Gene | MGAS5005 gene product annotation | Log2FC(+Cu/–Cu) | P adj |
---|---|---|---|
CopY regulated | |||
copZ | Copper chaperone | 4.41 | 0.0000 |
copA | Copper-exporting ATPase | 4.39 | 0.0000 |
copY | CopAB ATPase metal-fist type repressor | 4.49 | 0.0000 |
CadC regulated | |||
cadD | Cadmium resistance protein | 3.15 | 0.0000 |
cadC | Cadmium efflux system accessory protein | 4.00 | 0.0000 |
AdcR regulated | |||
phtY | Internalin protein | −1.80 | 0.0000 |
rpsN | 30S ribosomal protein S14 | −1.72 | 0.0000 |
phtD | Histidine triad protein | −2.51 | 0.0000 |
adcAII | Laminin-binding protein | −2.37 | 0.0000 |
adhE | Acetaldehyde-CoA/alcohol dehydrogenase | −3.32 | 0.0000 |
MtsR regulated | |||
fhuG | Ferrichrome transporter permease | −1.99 | 0.0000 |
fhuB | Ferrichrome transporter permease | −1.81 | 0.0000 |
fhuD | Ferrichrome-binding protein | −1.91 | 0.0000 |
fhuA | Ferrichrome ABC transporter ATP-binding protein | −1.75 | 0.0000 |
nrdI.2 | Ribonucleotide reductase stimulatory protein | −1.57 | 0.0006 |
nrdE.2 | Ribonucleotide-diphosphate reductase subunit alpha | −1.64 | 0.0001 |
hupY | Cell surface protein | −2.29 | 0.0000 |
hupZ | Hypothetical protein M5005_Spy_0652 | −2.25 | 0.0000 |
siaD | ABC transporter ATP-binding protein | −2.34 | 0.0000 |
siaC | Ferrichrome ABC transporter ATP-binding protein | −2.71 | 0.0000 |
siaB | Ferrichrome transporter permease | −2.63 | 0.0000 |
siaA | Ferrichrome-binding protein | −2.28 | 0.0000 |
shp | Heme-binding protein | −1.80 | 0.0000 |
shr | Fe3+-siderophore transporter | −1.94 | 0.0000 |
GczA regulated | |||
gczA | TetR family transcriptional regulator | 0.03 | 0.9378 |
czcD | Cobalt-zinc-cadmium resistance protein | 0.46 | 0.2807 |
GSH import | |||
gshT | Amino acid ABC transporter substrate-binding protein | 0.90 | 0.1098 |
tcyB | Amino acid ABC transporter permease | 0.83 | 0.0409 |
tcyC | ABC transporter substrate-binding protein | 0.87 | 0.0443 |
GAS ΔcopA mutant strain was cultured with or without 5 μM added Cu for t = 5 h (n = 3).

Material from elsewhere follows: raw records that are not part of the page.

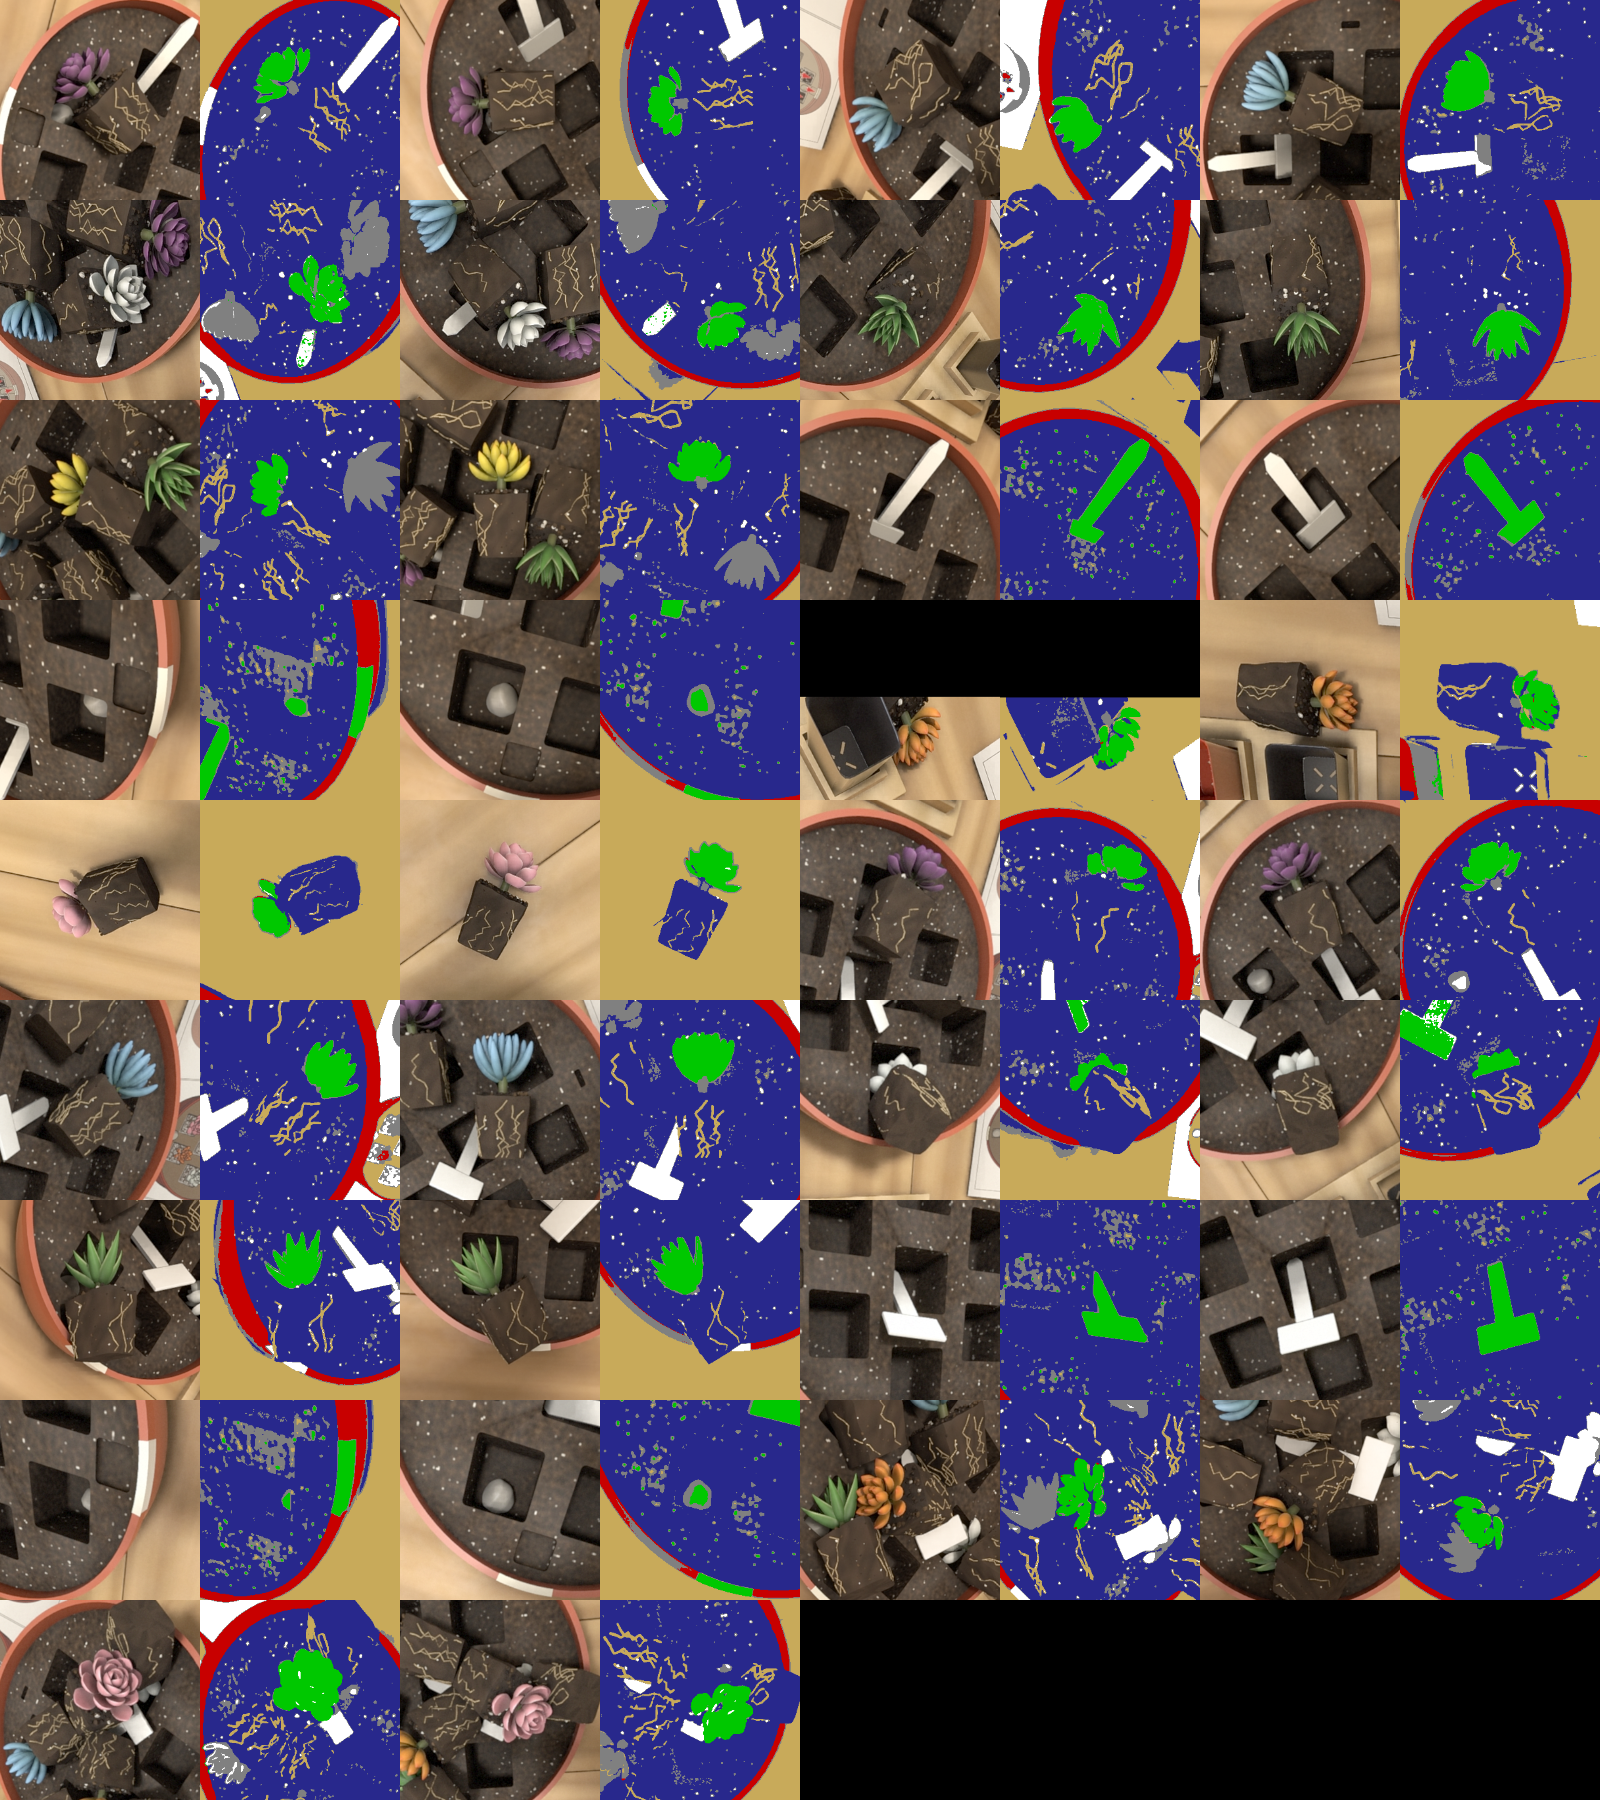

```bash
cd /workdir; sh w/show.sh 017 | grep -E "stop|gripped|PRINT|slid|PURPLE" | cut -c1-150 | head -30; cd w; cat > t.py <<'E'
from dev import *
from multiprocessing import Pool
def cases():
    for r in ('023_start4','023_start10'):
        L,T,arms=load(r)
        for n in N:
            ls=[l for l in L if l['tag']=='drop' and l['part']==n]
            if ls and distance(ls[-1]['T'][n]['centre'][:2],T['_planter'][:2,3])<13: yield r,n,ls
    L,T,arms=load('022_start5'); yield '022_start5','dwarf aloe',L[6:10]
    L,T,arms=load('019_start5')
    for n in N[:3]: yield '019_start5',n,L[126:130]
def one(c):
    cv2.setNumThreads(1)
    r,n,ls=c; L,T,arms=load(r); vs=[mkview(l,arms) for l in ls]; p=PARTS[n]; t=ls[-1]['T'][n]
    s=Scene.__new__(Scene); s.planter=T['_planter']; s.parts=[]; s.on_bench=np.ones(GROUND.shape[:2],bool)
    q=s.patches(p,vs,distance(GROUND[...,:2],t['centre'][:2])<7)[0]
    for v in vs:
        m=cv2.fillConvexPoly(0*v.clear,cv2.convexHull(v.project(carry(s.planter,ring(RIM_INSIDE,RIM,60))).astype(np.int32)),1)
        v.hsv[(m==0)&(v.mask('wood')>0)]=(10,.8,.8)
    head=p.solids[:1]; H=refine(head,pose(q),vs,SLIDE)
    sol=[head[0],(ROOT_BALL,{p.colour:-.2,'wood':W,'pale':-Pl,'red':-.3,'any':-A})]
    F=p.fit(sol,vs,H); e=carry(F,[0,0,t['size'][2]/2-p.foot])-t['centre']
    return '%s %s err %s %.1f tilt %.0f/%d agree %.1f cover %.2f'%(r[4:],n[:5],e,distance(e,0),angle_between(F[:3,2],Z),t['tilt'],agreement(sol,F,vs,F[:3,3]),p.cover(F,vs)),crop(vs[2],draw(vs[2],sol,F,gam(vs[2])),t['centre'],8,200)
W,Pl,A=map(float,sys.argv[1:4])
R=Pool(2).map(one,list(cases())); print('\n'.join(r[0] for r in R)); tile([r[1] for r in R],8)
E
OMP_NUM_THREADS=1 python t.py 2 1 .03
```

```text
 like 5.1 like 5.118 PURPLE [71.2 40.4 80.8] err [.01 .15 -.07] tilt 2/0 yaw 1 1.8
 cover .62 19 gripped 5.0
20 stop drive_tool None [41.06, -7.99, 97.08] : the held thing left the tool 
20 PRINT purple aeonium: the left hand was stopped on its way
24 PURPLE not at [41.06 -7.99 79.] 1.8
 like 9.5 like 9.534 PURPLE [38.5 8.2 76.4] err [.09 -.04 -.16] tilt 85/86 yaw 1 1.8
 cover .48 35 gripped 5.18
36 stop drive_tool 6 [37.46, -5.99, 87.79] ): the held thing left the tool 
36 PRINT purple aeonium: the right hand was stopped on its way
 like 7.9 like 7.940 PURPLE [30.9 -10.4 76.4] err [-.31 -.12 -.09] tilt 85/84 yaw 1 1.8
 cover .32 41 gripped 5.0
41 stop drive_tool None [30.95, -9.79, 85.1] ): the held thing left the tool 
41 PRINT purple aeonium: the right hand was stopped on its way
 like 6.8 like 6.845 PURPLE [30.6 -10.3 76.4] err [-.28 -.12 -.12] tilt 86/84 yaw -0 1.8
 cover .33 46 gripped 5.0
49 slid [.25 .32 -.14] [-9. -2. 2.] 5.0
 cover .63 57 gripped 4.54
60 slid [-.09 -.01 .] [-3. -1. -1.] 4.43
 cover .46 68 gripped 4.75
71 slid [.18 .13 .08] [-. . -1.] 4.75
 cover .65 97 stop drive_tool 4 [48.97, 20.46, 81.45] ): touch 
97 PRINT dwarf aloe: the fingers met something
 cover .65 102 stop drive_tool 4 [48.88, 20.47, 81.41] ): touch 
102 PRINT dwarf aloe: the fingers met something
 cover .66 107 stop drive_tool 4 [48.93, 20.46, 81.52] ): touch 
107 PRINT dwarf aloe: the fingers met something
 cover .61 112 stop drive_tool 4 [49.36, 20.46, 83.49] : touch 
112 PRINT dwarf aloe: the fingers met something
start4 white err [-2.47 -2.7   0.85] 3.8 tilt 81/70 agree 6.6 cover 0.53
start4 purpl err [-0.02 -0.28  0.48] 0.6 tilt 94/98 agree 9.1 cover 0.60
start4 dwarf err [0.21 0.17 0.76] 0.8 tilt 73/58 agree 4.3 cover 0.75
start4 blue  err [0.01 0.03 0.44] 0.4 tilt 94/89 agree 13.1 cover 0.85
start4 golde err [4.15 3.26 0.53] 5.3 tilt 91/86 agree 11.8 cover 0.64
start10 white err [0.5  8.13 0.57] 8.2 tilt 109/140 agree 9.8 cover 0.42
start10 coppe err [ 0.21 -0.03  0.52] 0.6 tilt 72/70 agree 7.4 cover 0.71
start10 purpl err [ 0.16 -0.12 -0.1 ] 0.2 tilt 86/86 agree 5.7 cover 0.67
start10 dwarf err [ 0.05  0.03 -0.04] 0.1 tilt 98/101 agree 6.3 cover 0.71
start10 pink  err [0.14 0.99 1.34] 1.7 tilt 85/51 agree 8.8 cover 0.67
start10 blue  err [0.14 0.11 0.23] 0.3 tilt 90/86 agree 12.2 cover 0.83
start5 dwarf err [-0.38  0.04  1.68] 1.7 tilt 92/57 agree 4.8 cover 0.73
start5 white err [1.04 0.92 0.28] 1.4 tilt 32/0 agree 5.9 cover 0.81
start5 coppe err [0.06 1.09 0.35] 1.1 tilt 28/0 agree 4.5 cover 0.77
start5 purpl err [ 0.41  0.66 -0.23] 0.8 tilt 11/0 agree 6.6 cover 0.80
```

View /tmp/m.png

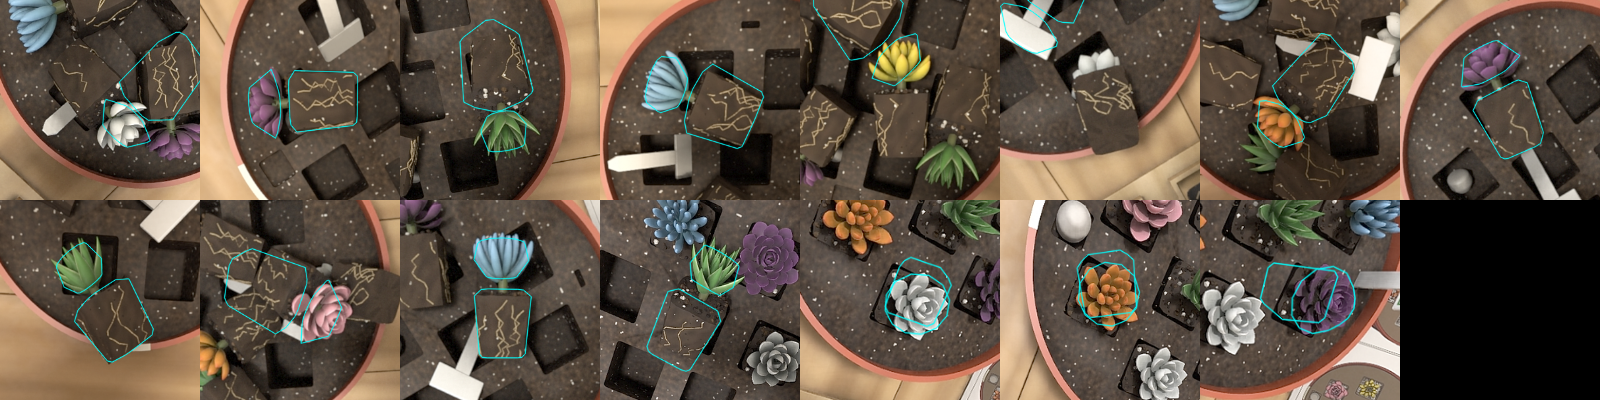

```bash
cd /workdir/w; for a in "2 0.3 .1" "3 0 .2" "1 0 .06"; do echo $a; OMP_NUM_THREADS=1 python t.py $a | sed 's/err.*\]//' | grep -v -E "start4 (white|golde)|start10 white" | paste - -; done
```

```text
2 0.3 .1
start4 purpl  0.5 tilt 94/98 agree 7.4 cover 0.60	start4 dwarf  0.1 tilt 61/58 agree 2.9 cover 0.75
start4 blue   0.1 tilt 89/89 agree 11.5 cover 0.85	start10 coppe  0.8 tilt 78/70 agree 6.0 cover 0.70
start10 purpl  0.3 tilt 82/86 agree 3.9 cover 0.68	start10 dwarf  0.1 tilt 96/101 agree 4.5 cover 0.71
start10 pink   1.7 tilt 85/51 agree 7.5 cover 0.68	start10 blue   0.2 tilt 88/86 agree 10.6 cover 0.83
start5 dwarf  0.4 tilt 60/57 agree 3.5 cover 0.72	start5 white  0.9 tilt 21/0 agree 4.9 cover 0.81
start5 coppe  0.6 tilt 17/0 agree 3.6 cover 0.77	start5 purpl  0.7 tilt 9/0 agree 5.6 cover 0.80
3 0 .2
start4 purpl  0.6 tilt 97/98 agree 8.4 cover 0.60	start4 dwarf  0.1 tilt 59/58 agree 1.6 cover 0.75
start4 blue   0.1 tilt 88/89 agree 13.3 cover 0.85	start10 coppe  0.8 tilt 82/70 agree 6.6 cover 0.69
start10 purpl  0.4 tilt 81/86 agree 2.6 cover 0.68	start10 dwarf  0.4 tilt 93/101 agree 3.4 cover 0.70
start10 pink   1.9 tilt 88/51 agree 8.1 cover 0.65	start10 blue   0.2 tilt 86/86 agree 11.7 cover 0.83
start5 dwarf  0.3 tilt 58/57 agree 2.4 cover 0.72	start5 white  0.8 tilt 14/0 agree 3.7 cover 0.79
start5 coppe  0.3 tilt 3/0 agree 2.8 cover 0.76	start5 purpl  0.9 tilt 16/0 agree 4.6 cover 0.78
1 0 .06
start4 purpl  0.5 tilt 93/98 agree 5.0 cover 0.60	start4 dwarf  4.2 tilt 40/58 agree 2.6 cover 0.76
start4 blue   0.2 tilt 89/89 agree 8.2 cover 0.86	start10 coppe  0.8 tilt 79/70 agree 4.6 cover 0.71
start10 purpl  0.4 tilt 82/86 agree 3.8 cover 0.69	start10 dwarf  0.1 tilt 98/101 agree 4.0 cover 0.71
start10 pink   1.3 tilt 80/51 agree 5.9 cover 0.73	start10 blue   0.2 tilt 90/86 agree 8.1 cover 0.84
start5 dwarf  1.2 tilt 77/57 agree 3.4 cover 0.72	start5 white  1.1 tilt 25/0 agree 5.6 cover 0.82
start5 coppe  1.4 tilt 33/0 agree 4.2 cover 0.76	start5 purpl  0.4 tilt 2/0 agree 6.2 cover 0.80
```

Total RNA was extracted, rRNA was depleted, and cDNA was generated and finally sequenced by Illumina. Differential gene expression was determined using DeSeq2 and is presented as the fold change (FC) in gene expression in the Cu-treated cultures relative to that in the untreated control. Only genes of interest are listed. These are genes regulated by metal-sensing transcriptional regulators CopY, CadC (45), AdcR (43), MtsR (44), and GczA (46), as well as those that encode components of the putative GSH uptake system (50). A complete list of differentially regulated genes is provided in Data Set S1.